U.S. inflation rates are currently at their highest rate since 1981 – currently standing at about 8.5 percent – which has driven up the prices of goods and services and forced the Federal Reserve to jack up interest rates to stabilize the economy.

Yermack said the gains in endowments at most universities in the aftermath of the COVID-19 pandemic are probably an “anomaly,” and GW’s endowment will likely decrease in value as the economy continues to slow by the end of the current fiscal year. He said rising interest rates and inflation, coupled with “cooling” financial markets will likely harm the University’s investments.

“I think a lot of universities are going to see very bad returns for the current year that will more or less offset what happened in ‘21,” he said. “So I’d expect a big negative number for most schools for June 30, 2022, although there’s still two months to go, you know, anything can happen.”

Yermack said the Board has historically done a poor job of consulting with their communities on how they manage their endowments and finances.

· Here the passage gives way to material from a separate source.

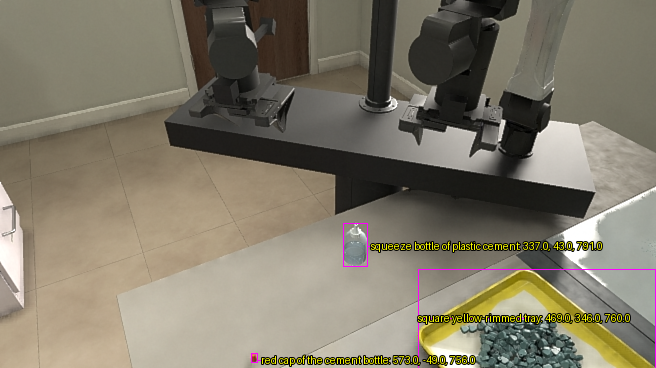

He said most major universities like GW have large groups of faculty who have experience in financial management, but the Board does not consult them when managing endowment investments.

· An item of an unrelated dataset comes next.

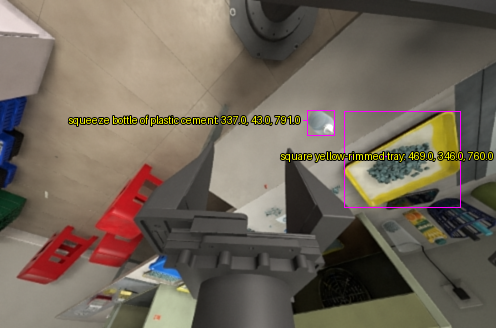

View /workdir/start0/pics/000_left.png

“There’s accountability ultimately at the highest levels for choosing a strategy, choosing the managers and so forth, but the levels remove from the people making the decisions, and anyone who might actually challenge them and hold them responsible,” he said. “Like most nonprofits, that governance is pretty dysfunctional and universities don’t take a lot of accountability for the endowment performance.”

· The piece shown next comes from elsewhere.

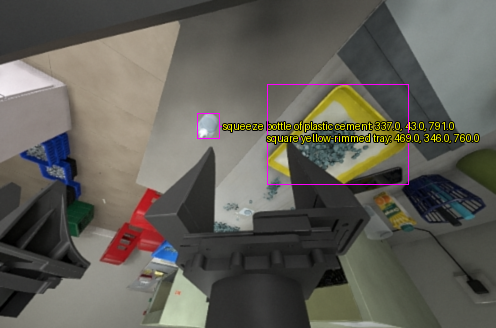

Charlie Eaton – an assistant professor of sociology and economics at the University of California, Merced – said GW’s endowment growth over the last year is “average” compared to other large universities around the country and all of GW’s peer schools.

He said university endowments have seen unusually large growth as institutions bounce back from the pandemic, and wealthier institutions have seen comparatively larger gains because they have access to more resources and capital to make investments in their endowments.

“The way the system works is the wealthiest institutions and the most elite institutions tend to have the highest rates of return in the long run,” he said. “So Harvard, Princeton and Yale have averaged around a 10 percent annual rate of return for the last 40 years, but smaller endowments and endowments for less prestigious institutions – including GW – have averaged closer to six or seven percent annual rates of return every year.”

GW’s endowment grew by about 1.35 percent in FY20 – rising from $1.779 billion to $1.803 billion – slightly below the industry average of 1.8 percent.

Eaton said inflation should not have a “substantial effect” on how university endowments grow or how officials spend them, because even though inflation is currently rising, long-term forecasts project that inflation will go down over the next few years. But he said if officials are concerned about rising inflation in the short term, they should spend more of their endowment sooner.

In May 2020, former University President Thomas LeBlanc promised not to tap into GW’s endowment reserves to make up for financial losses from the pandemic. Officials said using endowment funds could hurt the long-term financial state of the University.

“That said, if you’re worried about inflation affecting your endowment value, that’s actually an argument for spending more of your endowment now, while it’s worth more,” he said.

Eaton said officials should use the recent gains from their endowment to expand financial aid packages for students and decrease the cost of attendance for low-income students. He said GW has a reputation for enrolling higher-income students and using its endowment to attract lower-income students could help repair its reputation for not giving out high amounts of financial aid.

“GW is kind of in that space of tending to enroll students from better-off backgrounds, rather than from low-income backgrounds,” he said. “So one thing that GW can do, given that the benefits that it accrues through its endowment from tax exemptions, is they could expand financial aid and enroll more students from low-income backgrounds.”